Some of our members were asked the question, "What brought you into choral music and what keeps you in choral music now?" (Stacy Winn, Leesa Kuhlmann, Michael Frasier)

Stacy Winn, Vancouver, Washington

I have always loved to sing. Music has been something in my life that allows me to express myself while providing unique opportunities for travel, friends and other amazing experiences.

As a college student and voice major, I gave private voice lessons during the summers in my hometown. I had a young, shy student with clearly low self-esteem. Her parents were in the middle of a nasty divorce and she was definitely having a hard time with it. All summer she was my hardest worker and I was amazed at how much she grew vocally because of her diligence. By the end of the summer, she performed in our small recital and did a great job. Her father came up to me after the recital and his eyes were filled with tears. He thanked me profusely for working with his daughter and it was clear he was bursting with pride. The next summer, this little girl came back so full of spunk and energy I almost didnt recognize her! She had joined her school choir and made tons  of new friends. I had a taste of what music could do for young people and I wanted more!

From that young voice student to my school choir students, I am constantly surprised and impressed at how music changes lives each year. This is the fuel I need to endure long meetings and piles of paperwork in order to bring the best I can to my students. I enjoy the endless possibilities and ongoing study available in music.

I always have a blast at conventions and networking with other directors. Being more involved with ACDA has opened a new door for increasing my circle of friends/resources and improving my teaching and managing skills.

In my short 7-year career, I have landed at my third school. After fighting with district executives and principals about the importance of music, I have finally found my heaven in team-teaching. This new experience has given me renewed energy and hope for the great work that can be done with adolescents in music. I keep coming back for more young people, more diverse music, and more lives impacted.

I put my heart and soul into my students and always marvel at what they give back. I can't imagine having a job that doesn't change peoples lives. It just wouldn't be worth it!

Stacy E. Winn, NBCT
NW ACDA Ethnic & Multicultural Music R & S Chair NW ACDA 2008 Convention MS Honor Choir Chair

"If music be the food of love... SING ON!"

Leesa Kuhlmann, President, Wyoming ACDA

I've been thinking about this a lot lately, and I know my inspiration was a fantastic choir director that I had in high school, Joe Pinney. He consistently had superior ratings at festivals, and was an incredible director. He had high expectations for his choirs, and they in turn rose to them.

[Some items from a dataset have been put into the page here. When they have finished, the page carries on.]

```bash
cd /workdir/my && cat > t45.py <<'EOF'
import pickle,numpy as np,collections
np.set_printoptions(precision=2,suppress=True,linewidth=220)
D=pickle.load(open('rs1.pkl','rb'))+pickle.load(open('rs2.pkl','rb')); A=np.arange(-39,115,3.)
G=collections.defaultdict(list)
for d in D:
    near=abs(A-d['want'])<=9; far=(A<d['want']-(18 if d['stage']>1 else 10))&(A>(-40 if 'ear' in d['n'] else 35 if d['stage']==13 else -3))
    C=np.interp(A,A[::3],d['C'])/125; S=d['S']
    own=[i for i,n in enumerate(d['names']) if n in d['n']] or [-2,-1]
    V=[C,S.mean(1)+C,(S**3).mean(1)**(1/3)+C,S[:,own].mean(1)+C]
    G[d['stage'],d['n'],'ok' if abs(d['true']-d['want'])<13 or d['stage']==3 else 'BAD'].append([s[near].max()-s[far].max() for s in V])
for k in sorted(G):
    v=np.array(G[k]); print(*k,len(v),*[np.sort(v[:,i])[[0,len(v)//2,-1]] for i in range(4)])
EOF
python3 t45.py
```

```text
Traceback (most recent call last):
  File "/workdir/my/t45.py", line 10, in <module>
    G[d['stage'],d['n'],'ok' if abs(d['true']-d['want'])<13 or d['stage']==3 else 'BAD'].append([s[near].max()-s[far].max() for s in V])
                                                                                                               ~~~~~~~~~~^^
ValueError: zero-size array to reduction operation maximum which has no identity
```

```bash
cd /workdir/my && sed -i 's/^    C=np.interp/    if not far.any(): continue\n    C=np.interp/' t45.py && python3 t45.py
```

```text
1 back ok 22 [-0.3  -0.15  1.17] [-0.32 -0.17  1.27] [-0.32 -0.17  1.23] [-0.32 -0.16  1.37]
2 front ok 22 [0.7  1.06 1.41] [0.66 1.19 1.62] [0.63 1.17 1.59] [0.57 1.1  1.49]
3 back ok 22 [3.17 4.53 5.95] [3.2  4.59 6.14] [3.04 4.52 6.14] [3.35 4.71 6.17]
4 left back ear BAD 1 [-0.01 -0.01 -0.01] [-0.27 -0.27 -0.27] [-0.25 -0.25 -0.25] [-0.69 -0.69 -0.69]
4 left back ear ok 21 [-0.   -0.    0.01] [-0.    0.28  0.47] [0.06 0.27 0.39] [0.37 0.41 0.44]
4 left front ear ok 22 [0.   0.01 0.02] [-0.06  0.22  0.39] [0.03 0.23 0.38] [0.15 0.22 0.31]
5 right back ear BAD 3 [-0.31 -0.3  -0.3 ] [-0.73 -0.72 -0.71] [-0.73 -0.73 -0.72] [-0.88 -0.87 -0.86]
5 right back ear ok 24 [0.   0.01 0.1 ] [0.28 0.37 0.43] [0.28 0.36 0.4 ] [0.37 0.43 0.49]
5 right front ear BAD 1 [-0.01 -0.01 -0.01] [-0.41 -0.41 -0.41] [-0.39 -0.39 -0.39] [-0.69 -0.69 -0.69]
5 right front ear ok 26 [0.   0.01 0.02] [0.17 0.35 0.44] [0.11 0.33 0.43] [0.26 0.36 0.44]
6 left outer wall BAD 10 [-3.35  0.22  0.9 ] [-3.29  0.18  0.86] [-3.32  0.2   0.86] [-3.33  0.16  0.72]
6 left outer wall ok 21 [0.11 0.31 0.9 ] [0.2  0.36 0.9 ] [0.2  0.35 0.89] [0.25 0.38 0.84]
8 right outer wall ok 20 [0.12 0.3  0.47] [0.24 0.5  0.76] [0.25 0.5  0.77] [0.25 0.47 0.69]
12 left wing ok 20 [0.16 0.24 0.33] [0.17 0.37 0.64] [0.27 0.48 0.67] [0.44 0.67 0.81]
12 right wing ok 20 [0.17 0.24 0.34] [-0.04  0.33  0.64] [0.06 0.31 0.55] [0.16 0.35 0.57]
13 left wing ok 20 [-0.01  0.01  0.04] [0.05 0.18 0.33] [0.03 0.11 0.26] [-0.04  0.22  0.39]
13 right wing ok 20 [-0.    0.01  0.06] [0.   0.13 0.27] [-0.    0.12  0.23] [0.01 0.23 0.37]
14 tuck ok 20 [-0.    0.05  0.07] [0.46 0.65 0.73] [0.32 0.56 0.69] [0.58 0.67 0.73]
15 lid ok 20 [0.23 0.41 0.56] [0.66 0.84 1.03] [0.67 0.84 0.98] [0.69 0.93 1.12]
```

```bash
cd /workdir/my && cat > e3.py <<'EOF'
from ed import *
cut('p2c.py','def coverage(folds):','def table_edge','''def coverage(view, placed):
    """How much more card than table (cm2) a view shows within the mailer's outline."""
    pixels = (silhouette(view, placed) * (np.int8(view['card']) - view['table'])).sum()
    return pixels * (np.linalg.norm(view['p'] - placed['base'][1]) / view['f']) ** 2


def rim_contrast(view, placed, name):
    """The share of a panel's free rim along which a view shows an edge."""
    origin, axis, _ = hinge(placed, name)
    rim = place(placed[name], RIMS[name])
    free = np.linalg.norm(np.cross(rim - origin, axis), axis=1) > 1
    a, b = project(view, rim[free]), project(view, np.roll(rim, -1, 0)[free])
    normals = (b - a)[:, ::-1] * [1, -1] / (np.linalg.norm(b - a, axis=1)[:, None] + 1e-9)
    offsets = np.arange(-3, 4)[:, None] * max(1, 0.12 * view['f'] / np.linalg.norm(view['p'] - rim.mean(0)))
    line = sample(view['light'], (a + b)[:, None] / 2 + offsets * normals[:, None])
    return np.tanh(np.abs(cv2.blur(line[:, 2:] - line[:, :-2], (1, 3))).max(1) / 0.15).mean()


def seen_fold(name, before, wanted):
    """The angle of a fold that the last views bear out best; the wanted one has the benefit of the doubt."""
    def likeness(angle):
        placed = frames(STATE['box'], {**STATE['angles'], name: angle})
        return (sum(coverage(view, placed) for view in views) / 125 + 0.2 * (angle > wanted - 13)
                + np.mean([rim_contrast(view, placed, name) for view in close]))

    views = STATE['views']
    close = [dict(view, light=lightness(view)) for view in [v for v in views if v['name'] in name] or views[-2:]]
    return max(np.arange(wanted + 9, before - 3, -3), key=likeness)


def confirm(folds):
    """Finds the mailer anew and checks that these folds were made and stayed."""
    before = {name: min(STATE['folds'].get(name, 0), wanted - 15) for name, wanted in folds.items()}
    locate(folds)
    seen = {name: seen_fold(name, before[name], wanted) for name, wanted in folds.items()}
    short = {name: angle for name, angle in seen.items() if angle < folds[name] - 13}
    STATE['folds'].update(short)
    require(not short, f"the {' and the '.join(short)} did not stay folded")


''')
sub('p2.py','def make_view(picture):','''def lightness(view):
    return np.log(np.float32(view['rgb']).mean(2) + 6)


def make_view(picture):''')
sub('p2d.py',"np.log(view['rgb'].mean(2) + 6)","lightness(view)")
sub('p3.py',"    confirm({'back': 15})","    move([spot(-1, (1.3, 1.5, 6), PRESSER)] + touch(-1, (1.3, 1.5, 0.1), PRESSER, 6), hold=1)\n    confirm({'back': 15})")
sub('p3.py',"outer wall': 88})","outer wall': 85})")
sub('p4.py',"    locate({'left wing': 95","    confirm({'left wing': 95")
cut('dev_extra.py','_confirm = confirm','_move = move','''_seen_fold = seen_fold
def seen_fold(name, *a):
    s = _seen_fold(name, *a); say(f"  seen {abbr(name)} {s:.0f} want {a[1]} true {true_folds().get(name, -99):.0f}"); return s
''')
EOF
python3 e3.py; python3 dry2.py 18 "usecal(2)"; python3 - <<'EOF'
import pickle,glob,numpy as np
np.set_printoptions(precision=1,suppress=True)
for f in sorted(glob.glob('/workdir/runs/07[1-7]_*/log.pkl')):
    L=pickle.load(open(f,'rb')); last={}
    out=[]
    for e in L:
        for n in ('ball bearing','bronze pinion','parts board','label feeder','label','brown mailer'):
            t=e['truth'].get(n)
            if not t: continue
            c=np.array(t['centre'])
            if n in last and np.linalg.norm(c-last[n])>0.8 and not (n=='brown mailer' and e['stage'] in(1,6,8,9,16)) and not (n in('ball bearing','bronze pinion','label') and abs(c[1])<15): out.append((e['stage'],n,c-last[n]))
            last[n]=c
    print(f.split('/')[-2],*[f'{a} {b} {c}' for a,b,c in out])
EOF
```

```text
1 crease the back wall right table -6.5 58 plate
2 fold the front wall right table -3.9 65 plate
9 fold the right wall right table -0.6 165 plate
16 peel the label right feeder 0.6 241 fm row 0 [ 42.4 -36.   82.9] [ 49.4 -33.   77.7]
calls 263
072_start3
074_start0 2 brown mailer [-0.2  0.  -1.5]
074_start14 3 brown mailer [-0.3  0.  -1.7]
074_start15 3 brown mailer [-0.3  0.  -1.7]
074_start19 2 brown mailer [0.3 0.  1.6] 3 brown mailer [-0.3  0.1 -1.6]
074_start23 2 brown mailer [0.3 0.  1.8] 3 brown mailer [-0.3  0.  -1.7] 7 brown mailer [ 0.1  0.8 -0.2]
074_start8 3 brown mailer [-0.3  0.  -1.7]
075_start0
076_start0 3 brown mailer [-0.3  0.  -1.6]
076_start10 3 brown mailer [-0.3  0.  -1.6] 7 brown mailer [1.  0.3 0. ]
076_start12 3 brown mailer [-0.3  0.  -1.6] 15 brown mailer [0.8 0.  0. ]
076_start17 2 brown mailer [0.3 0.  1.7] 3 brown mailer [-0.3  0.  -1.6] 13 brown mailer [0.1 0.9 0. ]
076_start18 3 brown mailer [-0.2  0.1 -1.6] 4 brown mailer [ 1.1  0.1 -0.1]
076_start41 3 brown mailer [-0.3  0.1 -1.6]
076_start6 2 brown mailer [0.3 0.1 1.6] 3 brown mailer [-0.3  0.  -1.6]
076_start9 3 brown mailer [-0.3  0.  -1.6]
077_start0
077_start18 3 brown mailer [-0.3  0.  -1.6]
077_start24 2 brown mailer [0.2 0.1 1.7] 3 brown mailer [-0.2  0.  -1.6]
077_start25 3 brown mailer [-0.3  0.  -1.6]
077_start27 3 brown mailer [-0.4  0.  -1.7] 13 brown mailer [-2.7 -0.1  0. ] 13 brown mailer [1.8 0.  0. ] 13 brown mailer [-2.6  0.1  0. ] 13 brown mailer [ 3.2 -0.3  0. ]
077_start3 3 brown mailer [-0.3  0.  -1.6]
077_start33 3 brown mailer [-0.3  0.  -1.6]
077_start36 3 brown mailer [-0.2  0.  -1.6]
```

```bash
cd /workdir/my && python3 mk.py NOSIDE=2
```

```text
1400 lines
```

As his accompanist, I watched carefully how he directed and heard what he heard in front of the choir, not just in my own section. He spent hours with me helping me to be sensitive to the choir, teaching me valuable pointers about accompanying as well as conducting. He was so positive with us, but, at the same time, you wanted to please him. He demanded respect, but was lots of fun as well. I have tried to emulate him with my own choirs. It is a challenge to have those delicate balances. He always was learning, too, attending conventions and gleaning information from workshops and other conductors. He said that he could always learn from someone else, and I find that he was right.

I think what keeps me coming back is that I enjoy what I do. No other job would let me be a ham in front of a group of lively students and do the crazy things that I do. They are wonderful young adults that are like vessels that we fill with knowledge. Then they take that knowledge and put it together to form a cohesive choir that blends, balances, has uniform tone quality, and works together to make beautiful harmony.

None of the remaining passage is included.